In a sharp escalation of global trade tensions, China announced it will impose 34% tariffs on all imports from the United States starting April 10. The move marks a significant retaliatory step against recent actions taken by U.S. President Donald Trump, who earlier this week implemented an additional 34% tariff on all Chinese goods entering the U.S.
The decision, released Friday by China’s State Council Tariff Commission, signals a hardening stance by Beijing after what it described as Washington’s repeated violations of international trade norms. The Chinese government accused the United States of engaging in unilateralism and undermining China’s economic interests.
President Trump, who returned to office in January, had already introduced two rounds of 10% duties on Chinese imports. According to the White House, the tariffs aimed to curb the flow of illicit fentanyl from China to the U.S. With the new measures, Chinese products entering the American market now face an effective 54% tariff burden.
Beijing’s latest retaliation is broader and more aggressive than previous responses.
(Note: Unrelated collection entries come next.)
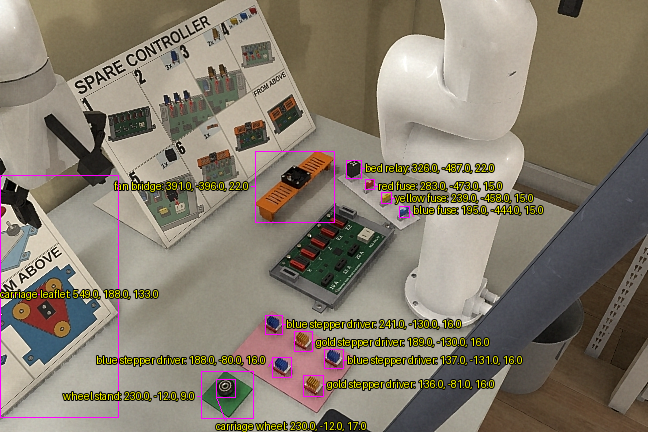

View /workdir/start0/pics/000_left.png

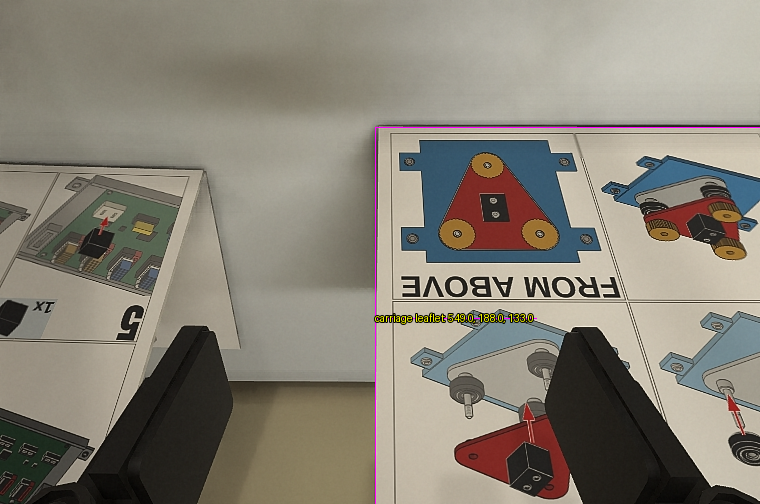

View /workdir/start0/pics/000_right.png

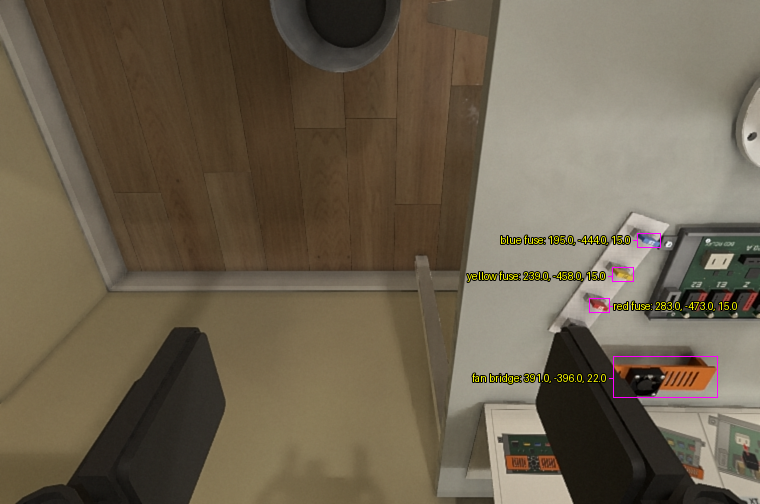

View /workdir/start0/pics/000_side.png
In addition to the blanket tariffs, China has expanded its economic countermeasures. Eleven U.S. companies— including drone manufacturers—were added to the country’s “unreliable entity list,” while export controls were imposed on 16 American firms, restricting their access to Chinese dual-use technologies.
Further steps announced include anti-dumping investigations into medical CT X-ray tubes imported from the U.S. and India, and new export restrictions on seven rare-earth minerals essential to advanced manufacturing. These include samarium, gadolinium, and terbium—materials widely used in electronics, clean energy, and defense applications.
The mounting trade war is already reverberating across global markets. U.S. stock futures plummeted following Beijing’s announcement. Dow futures sank by over 1,000 points, or 2.3%, while the S&P 500 and Nasdaq Composite futures were down 2.4% and 2.7%, respectively. European and UK markets also suffered sharp losses, each sliding more than 3% in what analysts called their worst day in years.
Thursday’s U.S. trading session had already seen major indexes post their steepest one-day declines since the pandemic began, with the Dow dropping more than 1,600 points and the Nasdaq shedding nearly 6%.
The timing of China’s announcement coincided with a major national holiday, underscoring the government’s resolve to project strength both domestically and internationally. However, the escalating tariffs come at a difficult juncture for China’s economy, which has shown signs of slowing. In response, Chinese authorities have recently intensified efforts to boost domestic consumption and stabilize economic growth.
As the two largest global economies dig in their heels, businesses worldwide—especially those dependent on U.S.-China supply chains—face a period of significant uncertainty and disruption. Analysts warn that the tit-for-tat measures could fundamentally reshape half a trillion dollars in annual trade between the two nations, reversing decades of economic interdependence.
This is a developing story. Further updates are expected.